When it comes to spreading knowledge about climate change and natural disasters and teaching how societies can reduce their vulnerability, the school has a central role. We also know that children pass on the knowledge to their families - involving children in disaster risk reduction work is therefore a cost-effective way to build safer communities. We therefore believe that Sweden should produce clear guidelines that prioritize and make visible the importance of children and young people's participation in the disaster risk reduction work.

A concrete measure is to integrate disaster risk reduction into the education sector as schools in many poor communities are the only functioning institution.

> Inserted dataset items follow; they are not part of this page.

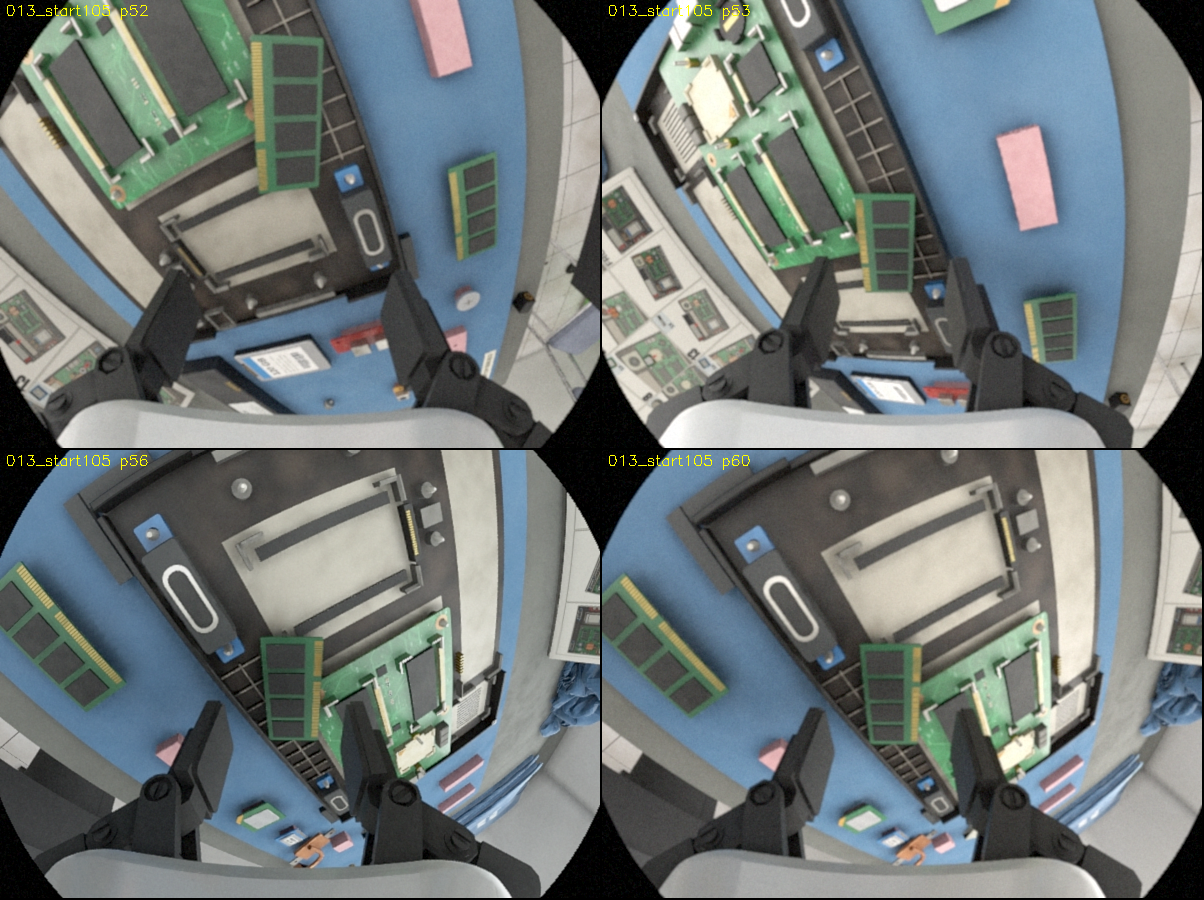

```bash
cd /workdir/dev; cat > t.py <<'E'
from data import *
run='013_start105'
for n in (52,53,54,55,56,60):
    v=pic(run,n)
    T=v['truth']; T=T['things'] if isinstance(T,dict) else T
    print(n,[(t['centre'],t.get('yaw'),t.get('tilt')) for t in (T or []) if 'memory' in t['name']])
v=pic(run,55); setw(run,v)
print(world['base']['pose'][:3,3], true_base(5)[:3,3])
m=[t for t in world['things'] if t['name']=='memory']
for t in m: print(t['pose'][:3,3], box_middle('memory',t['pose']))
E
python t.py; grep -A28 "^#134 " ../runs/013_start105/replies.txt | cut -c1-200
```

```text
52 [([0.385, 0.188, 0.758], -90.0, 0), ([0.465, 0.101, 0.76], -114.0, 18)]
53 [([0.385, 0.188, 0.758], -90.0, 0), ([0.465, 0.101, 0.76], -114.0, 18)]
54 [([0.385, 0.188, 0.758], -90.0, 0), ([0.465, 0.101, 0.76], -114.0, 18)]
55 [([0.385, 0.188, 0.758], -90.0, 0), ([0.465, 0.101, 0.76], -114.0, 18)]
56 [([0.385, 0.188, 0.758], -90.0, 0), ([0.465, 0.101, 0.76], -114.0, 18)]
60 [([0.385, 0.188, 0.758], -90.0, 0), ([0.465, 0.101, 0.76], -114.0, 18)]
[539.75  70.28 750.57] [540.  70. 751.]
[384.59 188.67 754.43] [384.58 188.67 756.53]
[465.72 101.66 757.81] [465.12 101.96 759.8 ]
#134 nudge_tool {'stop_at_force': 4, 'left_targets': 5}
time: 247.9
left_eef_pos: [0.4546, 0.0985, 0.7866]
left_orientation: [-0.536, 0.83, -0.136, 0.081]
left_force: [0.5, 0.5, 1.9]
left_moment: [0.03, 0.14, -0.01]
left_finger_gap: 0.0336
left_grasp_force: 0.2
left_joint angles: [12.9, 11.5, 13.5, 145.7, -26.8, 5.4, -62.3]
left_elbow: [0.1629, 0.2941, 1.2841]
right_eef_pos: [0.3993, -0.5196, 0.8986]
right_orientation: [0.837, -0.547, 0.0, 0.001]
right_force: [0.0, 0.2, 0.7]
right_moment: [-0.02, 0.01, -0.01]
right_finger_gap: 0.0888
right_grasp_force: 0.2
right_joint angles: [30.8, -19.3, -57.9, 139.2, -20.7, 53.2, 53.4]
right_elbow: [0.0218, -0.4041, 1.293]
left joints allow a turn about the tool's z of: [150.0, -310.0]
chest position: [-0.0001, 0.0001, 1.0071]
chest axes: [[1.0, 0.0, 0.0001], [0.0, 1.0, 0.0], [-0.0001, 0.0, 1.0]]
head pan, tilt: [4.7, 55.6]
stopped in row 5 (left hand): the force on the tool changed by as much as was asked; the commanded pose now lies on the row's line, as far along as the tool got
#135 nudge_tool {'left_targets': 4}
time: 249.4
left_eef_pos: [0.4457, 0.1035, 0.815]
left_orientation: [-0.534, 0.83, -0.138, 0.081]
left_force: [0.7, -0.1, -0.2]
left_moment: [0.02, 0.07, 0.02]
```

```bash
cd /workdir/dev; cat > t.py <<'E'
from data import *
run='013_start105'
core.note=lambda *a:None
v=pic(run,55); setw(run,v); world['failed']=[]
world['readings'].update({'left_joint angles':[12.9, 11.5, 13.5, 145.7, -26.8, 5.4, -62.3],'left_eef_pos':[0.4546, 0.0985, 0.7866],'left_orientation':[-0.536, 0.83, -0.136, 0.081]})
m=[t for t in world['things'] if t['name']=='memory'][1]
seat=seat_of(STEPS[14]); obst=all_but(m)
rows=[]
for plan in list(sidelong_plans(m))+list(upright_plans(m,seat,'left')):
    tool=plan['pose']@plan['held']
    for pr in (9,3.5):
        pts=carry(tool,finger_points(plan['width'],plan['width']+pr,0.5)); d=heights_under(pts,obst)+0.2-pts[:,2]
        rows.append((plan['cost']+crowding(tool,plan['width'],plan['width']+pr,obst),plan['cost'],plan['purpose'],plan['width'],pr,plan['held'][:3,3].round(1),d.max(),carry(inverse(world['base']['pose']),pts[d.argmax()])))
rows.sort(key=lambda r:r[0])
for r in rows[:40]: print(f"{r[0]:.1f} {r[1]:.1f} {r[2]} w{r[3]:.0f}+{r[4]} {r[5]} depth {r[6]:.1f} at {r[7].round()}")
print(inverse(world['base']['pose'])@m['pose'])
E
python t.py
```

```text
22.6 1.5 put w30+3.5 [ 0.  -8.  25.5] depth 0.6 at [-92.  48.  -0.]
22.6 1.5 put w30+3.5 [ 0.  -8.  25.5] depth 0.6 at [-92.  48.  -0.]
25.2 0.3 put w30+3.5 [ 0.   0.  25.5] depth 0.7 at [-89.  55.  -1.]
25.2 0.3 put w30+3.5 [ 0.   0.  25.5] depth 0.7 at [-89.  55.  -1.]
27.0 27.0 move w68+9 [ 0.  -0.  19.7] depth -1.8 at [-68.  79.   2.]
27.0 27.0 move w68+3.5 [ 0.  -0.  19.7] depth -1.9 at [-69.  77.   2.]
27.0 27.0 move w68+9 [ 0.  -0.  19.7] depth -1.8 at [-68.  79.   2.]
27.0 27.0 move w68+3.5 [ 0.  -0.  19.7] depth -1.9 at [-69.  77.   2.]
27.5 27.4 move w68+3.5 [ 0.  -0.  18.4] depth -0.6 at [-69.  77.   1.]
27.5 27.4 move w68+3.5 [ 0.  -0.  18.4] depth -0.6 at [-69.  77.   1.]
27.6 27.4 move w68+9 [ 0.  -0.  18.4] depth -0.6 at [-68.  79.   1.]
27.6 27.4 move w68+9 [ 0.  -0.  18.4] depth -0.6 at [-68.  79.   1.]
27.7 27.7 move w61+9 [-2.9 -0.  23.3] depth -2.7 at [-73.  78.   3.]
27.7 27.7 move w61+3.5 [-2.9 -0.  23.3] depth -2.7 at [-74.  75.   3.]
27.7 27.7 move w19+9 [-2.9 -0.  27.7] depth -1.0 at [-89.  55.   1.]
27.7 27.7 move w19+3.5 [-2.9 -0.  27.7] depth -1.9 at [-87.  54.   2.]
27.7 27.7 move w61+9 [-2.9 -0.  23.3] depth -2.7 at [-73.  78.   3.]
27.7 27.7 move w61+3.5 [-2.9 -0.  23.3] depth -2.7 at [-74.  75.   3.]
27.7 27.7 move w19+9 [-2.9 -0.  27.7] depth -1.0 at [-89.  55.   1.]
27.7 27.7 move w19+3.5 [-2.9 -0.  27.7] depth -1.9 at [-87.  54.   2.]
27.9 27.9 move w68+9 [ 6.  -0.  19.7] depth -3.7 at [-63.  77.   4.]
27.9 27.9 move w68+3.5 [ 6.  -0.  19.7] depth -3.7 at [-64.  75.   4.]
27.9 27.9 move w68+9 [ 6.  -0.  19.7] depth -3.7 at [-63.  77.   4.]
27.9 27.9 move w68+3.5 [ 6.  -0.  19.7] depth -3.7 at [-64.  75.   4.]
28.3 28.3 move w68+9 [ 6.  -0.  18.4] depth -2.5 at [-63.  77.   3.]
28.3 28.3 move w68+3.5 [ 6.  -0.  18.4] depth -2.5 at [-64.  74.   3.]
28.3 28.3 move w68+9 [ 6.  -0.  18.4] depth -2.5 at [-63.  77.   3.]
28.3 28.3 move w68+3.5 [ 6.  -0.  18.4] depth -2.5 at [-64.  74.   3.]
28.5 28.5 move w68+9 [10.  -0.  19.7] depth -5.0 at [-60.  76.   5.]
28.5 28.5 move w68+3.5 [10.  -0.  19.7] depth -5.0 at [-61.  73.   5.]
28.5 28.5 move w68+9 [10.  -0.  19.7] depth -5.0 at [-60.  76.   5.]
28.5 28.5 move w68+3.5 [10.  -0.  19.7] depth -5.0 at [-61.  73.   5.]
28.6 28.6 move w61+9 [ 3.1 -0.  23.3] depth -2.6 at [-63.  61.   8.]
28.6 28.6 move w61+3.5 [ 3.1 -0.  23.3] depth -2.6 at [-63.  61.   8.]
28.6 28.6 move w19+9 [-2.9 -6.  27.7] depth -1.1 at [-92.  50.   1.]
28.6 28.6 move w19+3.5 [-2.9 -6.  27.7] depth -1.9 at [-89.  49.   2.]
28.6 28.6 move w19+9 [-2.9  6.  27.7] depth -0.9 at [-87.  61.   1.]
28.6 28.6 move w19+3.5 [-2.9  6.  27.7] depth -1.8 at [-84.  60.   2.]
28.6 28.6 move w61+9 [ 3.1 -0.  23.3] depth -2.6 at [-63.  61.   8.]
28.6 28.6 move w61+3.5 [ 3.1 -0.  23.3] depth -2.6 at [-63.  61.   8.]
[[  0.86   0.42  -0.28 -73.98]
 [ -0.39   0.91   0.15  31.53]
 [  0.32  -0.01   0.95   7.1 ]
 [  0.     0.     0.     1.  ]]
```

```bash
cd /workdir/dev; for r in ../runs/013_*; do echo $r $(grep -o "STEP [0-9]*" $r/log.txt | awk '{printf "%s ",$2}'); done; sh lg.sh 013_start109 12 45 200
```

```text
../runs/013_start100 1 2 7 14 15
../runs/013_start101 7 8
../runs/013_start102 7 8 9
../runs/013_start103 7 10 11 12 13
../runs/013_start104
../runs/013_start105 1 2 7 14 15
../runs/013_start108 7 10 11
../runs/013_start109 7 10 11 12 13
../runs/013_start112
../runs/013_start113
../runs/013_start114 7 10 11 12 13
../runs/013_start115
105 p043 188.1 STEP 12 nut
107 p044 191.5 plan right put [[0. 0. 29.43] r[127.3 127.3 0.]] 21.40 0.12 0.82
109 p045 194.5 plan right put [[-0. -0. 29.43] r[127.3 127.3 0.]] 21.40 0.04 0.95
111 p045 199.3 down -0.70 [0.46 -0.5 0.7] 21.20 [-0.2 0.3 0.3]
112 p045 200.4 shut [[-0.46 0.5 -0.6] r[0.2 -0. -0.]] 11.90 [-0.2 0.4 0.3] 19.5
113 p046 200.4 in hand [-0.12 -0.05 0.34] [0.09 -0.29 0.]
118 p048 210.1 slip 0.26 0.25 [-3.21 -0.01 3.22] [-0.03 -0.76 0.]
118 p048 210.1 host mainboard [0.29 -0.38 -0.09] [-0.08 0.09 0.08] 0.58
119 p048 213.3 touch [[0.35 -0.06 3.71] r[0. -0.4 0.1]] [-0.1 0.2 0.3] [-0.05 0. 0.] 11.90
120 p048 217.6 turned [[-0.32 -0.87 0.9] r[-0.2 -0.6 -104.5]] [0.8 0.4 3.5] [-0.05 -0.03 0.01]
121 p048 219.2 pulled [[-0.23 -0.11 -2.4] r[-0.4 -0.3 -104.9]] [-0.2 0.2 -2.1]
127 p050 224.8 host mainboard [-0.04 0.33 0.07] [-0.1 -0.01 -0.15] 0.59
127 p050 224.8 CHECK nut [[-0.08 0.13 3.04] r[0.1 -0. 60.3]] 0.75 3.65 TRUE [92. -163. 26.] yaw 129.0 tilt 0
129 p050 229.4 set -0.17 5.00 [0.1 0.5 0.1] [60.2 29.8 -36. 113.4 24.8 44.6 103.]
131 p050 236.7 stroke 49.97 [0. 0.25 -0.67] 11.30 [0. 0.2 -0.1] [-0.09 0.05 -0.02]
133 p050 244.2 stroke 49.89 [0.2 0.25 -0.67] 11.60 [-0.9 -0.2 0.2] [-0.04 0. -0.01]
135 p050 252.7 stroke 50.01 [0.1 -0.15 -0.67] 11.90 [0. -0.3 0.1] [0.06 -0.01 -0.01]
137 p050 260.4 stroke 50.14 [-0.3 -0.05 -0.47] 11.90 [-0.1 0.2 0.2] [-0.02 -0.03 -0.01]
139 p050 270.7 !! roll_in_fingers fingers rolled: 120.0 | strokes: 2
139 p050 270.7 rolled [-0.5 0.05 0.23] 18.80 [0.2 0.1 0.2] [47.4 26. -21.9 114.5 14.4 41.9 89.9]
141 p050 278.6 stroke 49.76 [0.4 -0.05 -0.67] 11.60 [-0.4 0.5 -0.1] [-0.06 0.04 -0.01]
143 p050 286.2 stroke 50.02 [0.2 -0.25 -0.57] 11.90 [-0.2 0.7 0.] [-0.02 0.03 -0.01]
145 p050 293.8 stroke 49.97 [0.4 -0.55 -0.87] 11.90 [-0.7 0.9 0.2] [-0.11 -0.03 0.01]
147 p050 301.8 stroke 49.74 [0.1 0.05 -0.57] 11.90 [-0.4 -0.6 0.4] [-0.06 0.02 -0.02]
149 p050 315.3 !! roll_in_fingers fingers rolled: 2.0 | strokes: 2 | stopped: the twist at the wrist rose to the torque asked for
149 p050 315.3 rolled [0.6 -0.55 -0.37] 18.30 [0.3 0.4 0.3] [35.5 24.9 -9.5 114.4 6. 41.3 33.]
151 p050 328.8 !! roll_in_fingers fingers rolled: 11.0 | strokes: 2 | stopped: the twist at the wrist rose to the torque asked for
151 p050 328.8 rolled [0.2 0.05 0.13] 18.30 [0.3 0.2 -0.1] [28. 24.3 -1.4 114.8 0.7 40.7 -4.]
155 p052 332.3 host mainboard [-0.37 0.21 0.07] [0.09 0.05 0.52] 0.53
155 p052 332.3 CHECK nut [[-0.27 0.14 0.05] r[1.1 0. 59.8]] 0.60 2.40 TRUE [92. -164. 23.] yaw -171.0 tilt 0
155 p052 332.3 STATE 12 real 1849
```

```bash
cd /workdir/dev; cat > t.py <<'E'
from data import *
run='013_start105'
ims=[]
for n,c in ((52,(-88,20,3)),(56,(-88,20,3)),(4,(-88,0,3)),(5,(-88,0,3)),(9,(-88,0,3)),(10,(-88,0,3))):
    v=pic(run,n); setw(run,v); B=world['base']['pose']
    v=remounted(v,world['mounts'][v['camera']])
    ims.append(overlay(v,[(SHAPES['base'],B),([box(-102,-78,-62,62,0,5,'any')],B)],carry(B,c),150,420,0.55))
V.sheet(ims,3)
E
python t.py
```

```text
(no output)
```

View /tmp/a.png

As many crises and disasters span a long period of time, Sweden should work for a clearer and more effective link between humanitarian and long-term aid to build more resilient societies.

We hope that the government will take these proposals into account and make them visible in the new humanitarian strategy, and ensure that the child rights perspective becomes a central part of Sweden's position during the forthcoming World Humanitarian Summit in Istanbul in May.

By investing in, and listening to, the children of the world, we contribute to enabling both development and peace as well as a better future!

Pia Stavås Meier and Agnes Björn

This is a debate article. The author is responsible for analysis and opinions in the text.